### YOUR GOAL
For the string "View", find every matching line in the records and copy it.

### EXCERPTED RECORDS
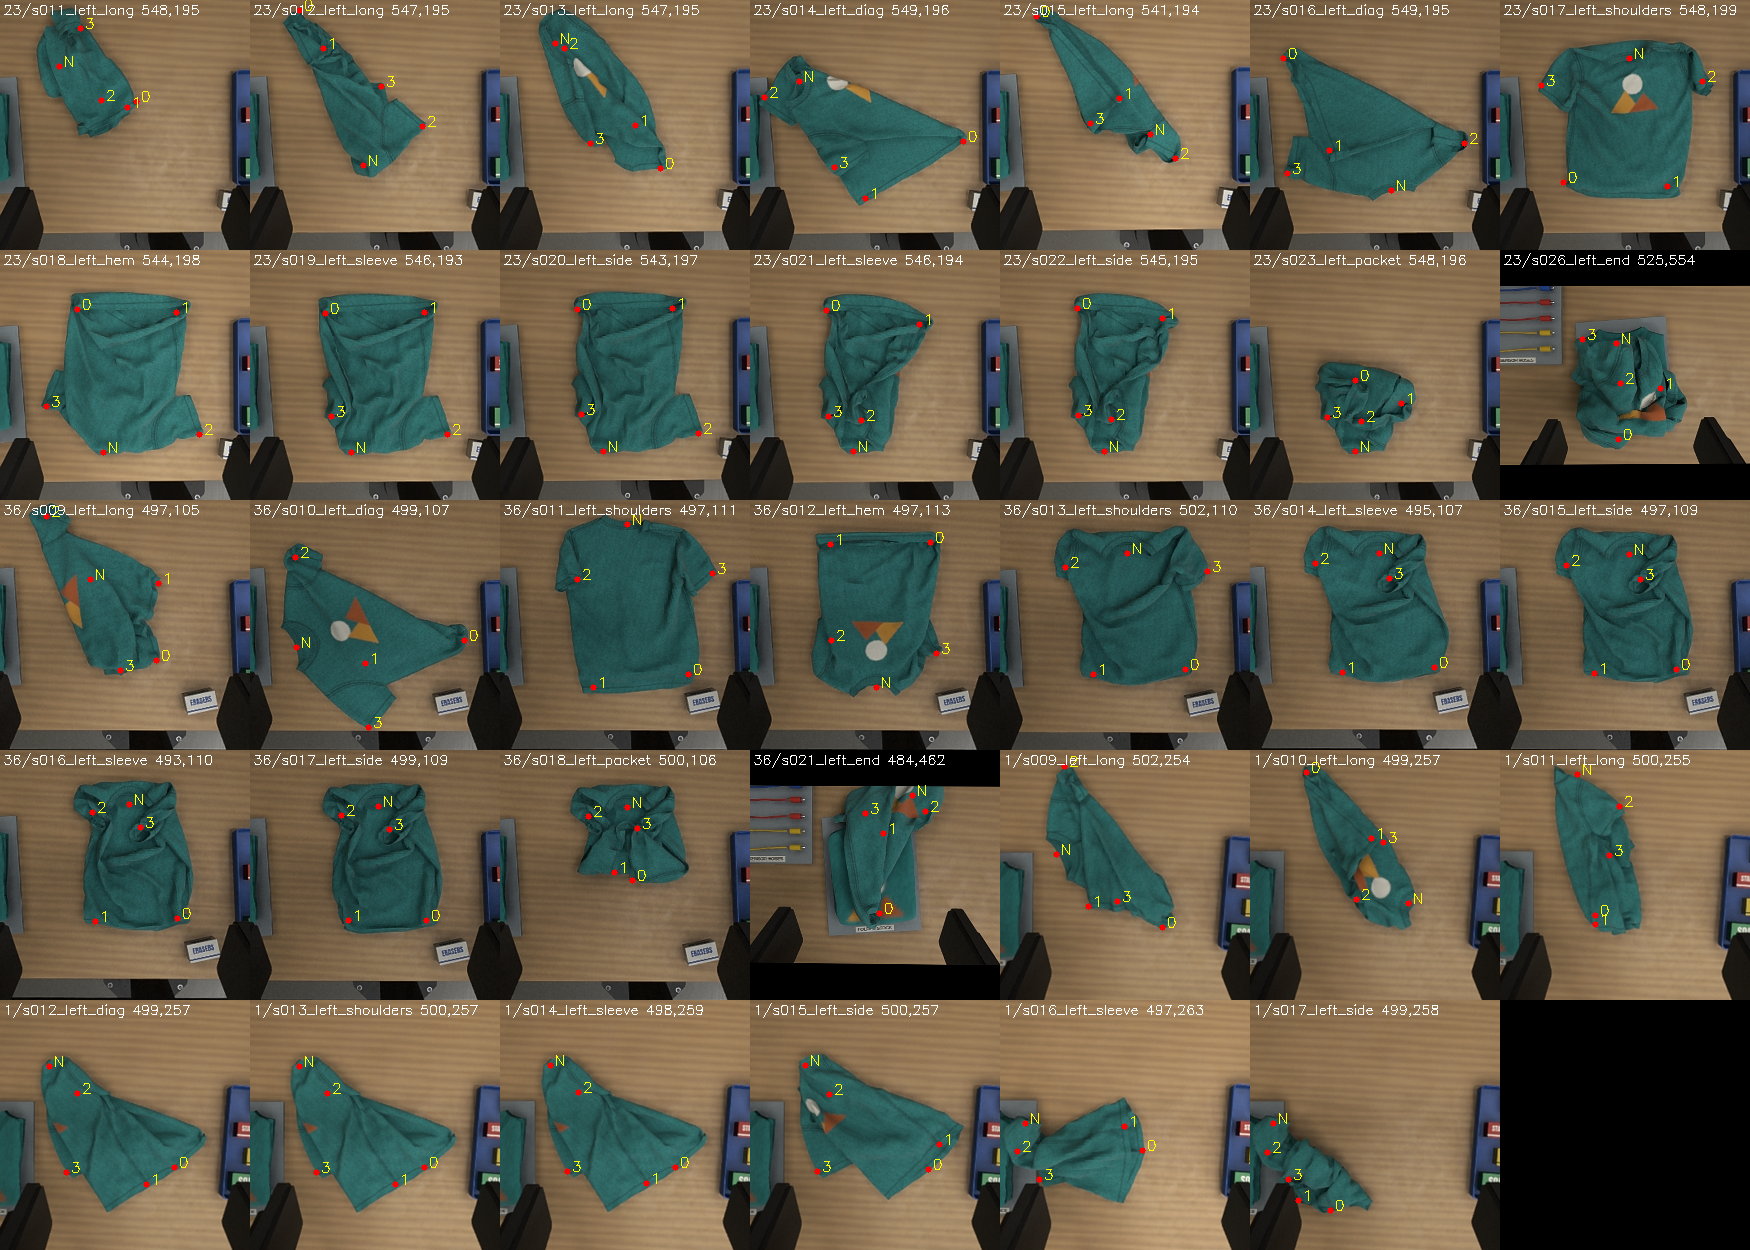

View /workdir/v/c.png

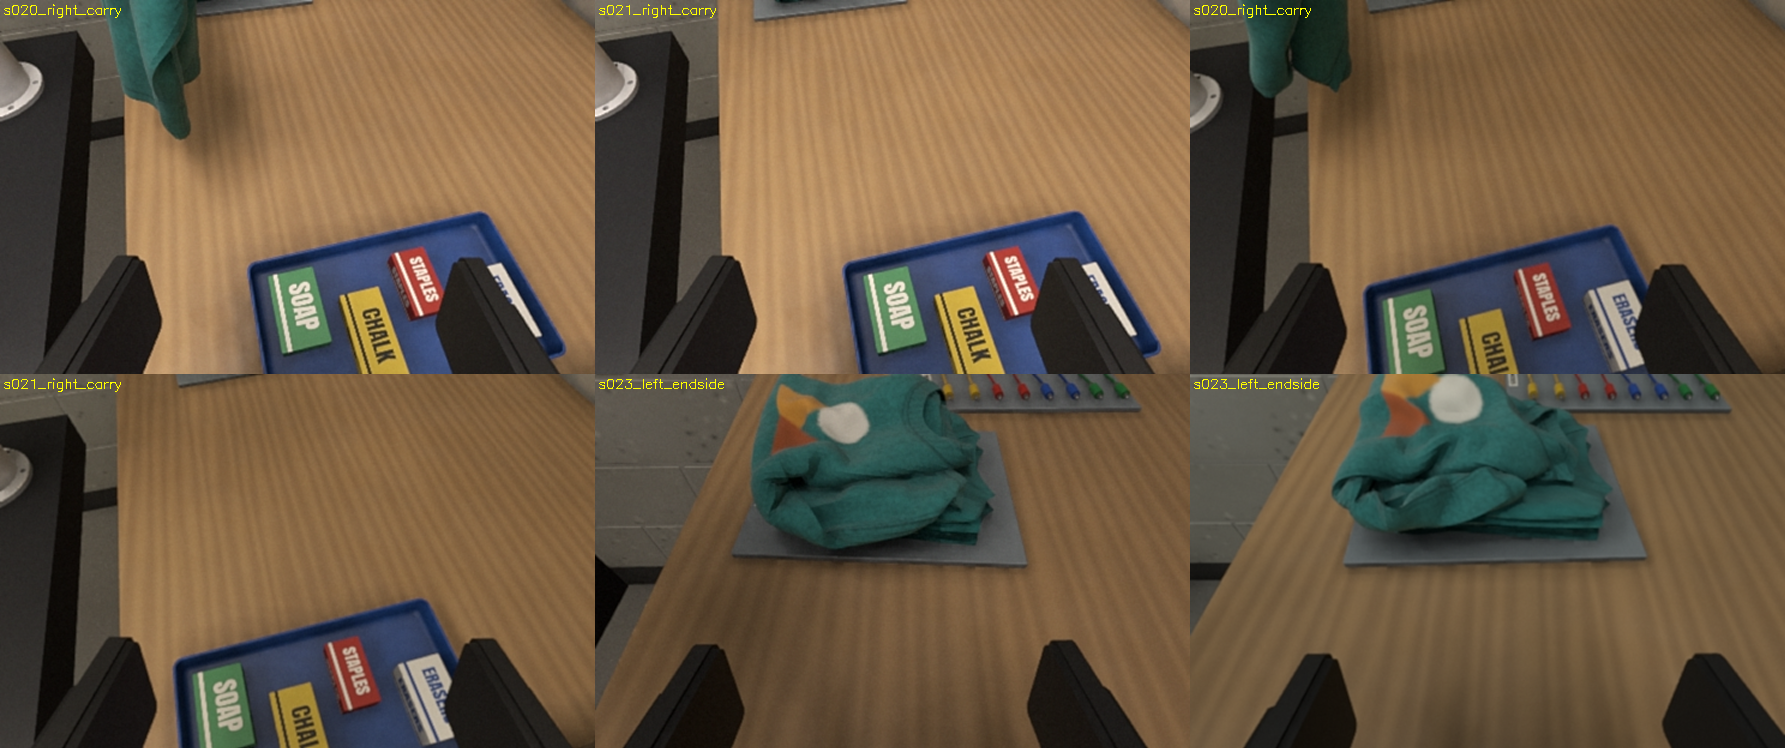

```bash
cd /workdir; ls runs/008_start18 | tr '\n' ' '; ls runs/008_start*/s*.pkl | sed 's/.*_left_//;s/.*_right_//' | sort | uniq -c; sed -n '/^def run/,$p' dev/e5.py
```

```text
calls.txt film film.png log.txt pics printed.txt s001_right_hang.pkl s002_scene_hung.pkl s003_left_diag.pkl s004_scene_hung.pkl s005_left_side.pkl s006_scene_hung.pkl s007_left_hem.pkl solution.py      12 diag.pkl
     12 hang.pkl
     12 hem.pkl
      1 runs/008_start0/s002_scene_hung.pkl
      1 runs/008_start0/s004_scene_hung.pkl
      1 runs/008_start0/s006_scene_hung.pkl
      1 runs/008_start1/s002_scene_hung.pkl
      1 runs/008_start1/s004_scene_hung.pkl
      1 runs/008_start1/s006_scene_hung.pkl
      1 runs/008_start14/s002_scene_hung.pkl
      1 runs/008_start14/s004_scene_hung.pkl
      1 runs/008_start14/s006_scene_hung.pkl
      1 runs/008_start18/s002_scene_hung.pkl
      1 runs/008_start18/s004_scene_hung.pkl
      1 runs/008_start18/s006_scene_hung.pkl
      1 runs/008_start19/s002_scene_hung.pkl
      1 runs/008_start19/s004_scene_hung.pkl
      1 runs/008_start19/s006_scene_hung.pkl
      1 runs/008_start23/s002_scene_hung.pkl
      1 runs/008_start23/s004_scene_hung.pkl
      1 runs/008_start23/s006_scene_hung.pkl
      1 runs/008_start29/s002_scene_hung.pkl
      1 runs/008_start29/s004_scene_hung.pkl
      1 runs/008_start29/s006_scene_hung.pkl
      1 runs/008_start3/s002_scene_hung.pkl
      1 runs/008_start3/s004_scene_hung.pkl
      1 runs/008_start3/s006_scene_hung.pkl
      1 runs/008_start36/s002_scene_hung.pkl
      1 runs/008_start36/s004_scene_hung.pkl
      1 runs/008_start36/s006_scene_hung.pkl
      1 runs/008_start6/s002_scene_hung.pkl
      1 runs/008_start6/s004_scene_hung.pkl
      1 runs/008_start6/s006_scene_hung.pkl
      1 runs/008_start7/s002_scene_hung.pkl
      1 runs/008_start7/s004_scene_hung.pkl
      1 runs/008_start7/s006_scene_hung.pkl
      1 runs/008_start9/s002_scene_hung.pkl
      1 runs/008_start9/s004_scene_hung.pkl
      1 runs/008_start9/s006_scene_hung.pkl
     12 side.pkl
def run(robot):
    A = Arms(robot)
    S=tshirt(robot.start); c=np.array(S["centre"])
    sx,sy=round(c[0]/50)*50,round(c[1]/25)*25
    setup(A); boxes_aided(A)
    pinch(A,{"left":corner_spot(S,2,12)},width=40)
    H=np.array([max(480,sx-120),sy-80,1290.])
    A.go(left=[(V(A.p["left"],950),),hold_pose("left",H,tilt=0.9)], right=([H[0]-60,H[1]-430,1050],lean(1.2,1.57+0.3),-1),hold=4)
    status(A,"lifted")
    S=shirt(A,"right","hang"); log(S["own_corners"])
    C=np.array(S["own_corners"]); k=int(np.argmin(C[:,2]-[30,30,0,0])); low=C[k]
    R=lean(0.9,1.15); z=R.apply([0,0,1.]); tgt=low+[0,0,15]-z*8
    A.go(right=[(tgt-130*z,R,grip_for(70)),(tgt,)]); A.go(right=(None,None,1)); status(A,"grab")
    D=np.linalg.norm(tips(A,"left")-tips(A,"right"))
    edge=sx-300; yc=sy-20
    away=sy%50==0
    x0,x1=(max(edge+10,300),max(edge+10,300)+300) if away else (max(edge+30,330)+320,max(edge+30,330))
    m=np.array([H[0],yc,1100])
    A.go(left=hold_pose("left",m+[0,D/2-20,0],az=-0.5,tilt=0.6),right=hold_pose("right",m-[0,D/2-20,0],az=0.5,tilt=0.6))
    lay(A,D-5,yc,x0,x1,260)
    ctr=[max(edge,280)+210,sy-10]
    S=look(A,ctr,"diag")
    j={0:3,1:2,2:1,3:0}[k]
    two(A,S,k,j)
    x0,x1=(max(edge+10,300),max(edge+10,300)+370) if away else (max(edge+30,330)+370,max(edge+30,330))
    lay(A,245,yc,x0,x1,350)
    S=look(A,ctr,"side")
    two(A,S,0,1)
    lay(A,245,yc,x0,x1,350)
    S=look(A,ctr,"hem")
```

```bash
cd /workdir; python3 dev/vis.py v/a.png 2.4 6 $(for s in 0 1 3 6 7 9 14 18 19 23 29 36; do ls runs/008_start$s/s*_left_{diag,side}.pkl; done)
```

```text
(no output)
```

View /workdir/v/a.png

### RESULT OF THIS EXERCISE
View /workdir/v/c.png
View /workdir/v/a.png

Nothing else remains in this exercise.